Keep in mind the issues with the Radeon X1800 didn't affect the X1900 by a huge amount. The X1900 was released right about when it should while the X1800 was massively late. In other words, don't count on the successor/refresh to Fermi to be very late. I'm not saying it'll be here early, just that it might not be held up as long as AMD (or the fanboys) hope.
The 5x00 series is great price/performance part and currently the best high end cards available. But I have to ask: how many times can an architecture be updated/refreshed before it starts showing it's age, i.e. bottlenecks and design limitations. They've been on this current architecture for quite awhile now and even though Fermi's not out yet, Nvidia will likely bring Fermi's refresh to market sooner into Fermi's life cycle than in G80's and GT200's cycle.
If AMD can keep refreshing/updating their cards as opposed to bringing a completely new architecure to market and stay competitive then that's really good for them and us. But I just have a feeling that, by this fall, upper and high end must-have cards will be squarely back in Nvidia's corner. I guess if they are coming out with a completely new architecture in about a year, then it'll probably work out great for them. We'll see though.
The problem for AMD is that short term, they have nothing to worry about but it is also my feeling that AMD really needs to refresh their architecture. The new info on Fermi that was recently released pins some of the blame of why it was late on the massive changes between the GT200 cores and Fermi. That doesn't help us in the short term if we want something from nVidia but long term, it might provide huge performance benefits for nVidia GPU's. Similar to what we saw with the Geforce 8 series. And the size hit of Fermi will become less important as TSMC moves At this point, we simply can't say.
As much as I've said that currently, GPU computing is not that important yet, and as much as I've said that physics acceleration isn't important yet, it will become important after 2010. More and more programs will start to optimize for GPGPU and games will start seriously considering physics acceleration. While not having a cohesive physics acceleration package/strategy hasn't hurt AMD, it will if they still don't have their act together by the end of the year. And I'm talking not just announcements but actual development kits and support. Same with GPU computing as some companies like Adobe are already using CUDA in CS5 or other products.

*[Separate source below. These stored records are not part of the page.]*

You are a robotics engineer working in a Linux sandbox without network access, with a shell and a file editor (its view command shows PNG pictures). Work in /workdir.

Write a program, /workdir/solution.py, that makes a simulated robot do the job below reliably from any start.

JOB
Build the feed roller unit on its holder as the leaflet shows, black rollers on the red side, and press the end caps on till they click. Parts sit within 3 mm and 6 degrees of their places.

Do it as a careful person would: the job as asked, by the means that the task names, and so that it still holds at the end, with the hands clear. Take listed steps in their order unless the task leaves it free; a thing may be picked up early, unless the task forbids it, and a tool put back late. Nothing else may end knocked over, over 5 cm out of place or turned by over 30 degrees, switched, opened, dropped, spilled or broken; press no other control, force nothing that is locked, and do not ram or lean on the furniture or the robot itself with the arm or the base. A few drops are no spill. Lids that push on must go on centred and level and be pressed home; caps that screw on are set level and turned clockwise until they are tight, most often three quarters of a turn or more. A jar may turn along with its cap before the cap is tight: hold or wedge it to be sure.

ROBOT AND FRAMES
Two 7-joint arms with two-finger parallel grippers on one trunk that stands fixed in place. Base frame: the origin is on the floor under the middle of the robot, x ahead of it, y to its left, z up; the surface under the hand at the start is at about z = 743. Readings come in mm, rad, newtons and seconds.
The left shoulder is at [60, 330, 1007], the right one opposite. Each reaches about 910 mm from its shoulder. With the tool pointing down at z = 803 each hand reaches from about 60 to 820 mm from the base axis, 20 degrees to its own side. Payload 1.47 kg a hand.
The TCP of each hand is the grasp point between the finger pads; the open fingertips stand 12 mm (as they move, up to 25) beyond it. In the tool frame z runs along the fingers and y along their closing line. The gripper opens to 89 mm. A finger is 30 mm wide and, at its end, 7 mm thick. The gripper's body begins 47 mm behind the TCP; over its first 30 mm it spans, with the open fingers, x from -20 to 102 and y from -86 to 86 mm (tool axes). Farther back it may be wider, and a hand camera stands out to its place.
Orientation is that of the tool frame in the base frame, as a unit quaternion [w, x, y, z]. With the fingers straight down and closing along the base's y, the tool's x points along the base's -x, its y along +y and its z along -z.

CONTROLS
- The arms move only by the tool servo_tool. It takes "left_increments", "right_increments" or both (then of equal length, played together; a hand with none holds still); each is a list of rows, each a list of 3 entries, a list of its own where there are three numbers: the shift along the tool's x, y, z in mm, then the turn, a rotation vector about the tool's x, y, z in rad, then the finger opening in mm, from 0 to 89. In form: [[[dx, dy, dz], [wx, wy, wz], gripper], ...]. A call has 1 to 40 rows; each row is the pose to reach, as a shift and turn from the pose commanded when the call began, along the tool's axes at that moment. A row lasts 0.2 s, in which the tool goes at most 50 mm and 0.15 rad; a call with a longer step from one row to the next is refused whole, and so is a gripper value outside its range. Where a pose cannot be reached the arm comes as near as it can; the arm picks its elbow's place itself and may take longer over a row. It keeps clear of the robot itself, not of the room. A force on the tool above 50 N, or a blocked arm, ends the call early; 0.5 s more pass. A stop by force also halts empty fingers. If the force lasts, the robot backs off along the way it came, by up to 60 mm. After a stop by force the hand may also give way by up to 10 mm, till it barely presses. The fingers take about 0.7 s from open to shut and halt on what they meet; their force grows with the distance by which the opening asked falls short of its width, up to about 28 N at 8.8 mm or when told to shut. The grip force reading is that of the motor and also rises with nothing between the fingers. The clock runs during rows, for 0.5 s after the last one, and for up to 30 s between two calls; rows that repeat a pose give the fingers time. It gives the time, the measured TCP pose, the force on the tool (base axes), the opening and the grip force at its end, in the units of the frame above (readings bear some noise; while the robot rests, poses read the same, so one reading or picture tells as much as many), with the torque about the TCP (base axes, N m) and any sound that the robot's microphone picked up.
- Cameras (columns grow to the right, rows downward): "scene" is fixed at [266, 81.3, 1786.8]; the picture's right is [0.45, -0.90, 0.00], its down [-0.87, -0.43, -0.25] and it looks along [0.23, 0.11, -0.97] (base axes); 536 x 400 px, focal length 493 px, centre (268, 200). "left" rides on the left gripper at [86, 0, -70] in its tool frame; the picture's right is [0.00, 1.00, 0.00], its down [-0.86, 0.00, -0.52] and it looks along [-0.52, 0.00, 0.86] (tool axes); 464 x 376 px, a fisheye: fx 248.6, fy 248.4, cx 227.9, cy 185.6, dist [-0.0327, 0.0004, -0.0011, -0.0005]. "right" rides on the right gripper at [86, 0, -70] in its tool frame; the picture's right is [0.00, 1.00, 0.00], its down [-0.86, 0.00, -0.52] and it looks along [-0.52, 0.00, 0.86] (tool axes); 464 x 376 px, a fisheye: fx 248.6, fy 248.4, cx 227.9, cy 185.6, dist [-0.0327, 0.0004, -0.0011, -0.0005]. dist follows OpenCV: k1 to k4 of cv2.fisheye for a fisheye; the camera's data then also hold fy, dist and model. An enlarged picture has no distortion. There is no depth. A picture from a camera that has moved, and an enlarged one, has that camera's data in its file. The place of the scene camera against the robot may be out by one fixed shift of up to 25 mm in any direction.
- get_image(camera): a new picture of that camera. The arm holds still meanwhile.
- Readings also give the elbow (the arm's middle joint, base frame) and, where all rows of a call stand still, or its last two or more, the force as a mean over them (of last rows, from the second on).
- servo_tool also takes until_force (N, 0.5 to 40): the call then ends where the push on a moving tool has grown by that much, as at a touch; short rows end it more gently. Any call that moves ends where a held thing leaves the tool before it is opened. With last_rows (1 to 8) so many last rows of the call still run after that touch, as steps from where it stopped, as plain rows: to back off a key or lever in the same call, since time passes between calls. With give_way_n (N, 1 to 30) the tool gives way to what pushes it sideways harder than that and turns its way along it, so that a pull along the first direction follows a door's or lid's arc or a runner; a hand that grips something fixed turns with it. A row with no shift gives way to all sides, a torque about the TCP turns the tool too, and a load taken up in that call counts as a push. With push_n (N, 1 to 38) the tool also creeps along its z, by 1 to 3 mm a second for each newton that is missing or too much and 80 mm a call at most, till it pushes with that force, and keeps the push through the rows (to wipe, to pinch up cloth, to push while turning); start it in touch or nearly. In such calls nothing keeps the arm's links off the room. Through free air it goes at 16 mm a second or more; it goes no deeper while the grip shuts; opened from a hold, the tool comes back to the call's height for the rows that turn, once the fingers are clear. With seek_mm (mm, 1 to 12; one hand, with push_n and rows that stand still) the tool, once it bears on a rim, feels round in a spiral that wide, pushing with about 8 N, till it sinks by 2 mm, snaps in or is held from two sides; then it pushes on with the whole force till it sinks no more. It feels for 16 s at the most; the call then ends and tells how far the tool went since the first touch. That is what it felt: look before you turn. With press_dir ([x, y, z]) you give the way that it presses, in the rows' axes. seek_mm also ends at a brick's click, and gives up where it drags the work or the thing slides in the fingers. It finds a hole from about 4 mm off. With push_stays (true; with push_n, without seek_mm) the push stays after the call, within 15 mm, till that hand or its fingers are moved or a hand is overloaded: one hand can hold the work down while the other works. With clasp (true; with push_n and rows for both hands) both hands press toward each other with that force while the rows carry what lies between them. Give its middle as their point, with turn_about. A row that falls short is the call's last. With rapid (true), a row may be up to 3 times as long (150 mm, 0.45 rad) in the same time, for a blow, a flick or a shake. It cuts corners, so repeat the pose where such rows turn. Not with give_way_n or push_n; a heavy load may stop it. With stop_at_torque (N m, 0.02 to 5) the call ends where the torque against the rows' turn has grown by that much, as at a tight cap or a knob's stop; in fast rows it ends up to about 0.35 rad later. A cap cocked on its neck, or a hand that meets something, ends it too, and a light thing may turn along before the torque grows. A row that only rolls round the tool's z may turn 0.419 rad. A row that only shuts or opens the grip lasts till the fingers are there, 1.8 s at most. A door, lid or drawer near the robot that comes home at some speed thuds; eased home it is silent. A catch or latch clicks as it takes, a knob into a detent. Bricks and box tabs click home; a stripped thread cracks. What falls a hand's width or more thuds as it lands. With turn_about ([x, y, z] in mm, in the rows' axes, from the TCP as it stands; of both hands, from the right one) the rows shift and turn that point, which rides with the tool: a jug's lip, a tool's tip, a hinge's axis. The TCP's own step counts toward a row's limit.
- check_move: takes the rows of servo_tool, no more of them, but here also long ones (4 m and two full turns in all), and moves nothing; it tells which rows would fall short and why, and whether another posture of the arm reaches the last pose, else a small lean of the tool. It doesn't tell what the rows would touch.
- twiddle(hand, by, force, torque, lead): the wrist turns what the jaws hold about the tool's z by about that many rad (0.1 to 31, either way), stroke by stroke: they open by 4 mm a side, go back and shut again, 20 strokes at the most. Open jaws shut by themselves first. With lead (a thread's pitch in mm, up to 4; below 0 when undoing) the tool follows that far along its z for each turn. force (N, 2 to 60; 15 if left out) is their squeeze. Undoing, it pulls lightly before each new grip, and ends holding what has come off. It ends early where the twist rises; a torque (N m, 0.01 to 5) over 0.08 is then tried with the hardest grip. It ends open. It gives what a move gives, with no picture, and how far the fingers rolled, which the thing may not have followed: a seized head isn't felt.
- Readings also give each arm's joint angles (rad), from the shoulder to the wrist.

Just beware of the red PCB
Also note: ATI Catalyst drivers are buggy and slow.
After my x800 experience and catalyst Im proud to say I will never ever go ATIhell again in my life. nVidia 4 life fellaz....
Yes. Let's perpetuate falsehoods like ATI has crap drivers when, for the most part, their drivers are equal to nVidia. Just because you had a bad experience with them five years ago must mean they have kept on sucking since then right? Forget the many issues that nVidia have had with drivers since the release of ATI's X800 GPU. Not that ATI hasn't had their issues as well but dammit, only ATI has crap drivers!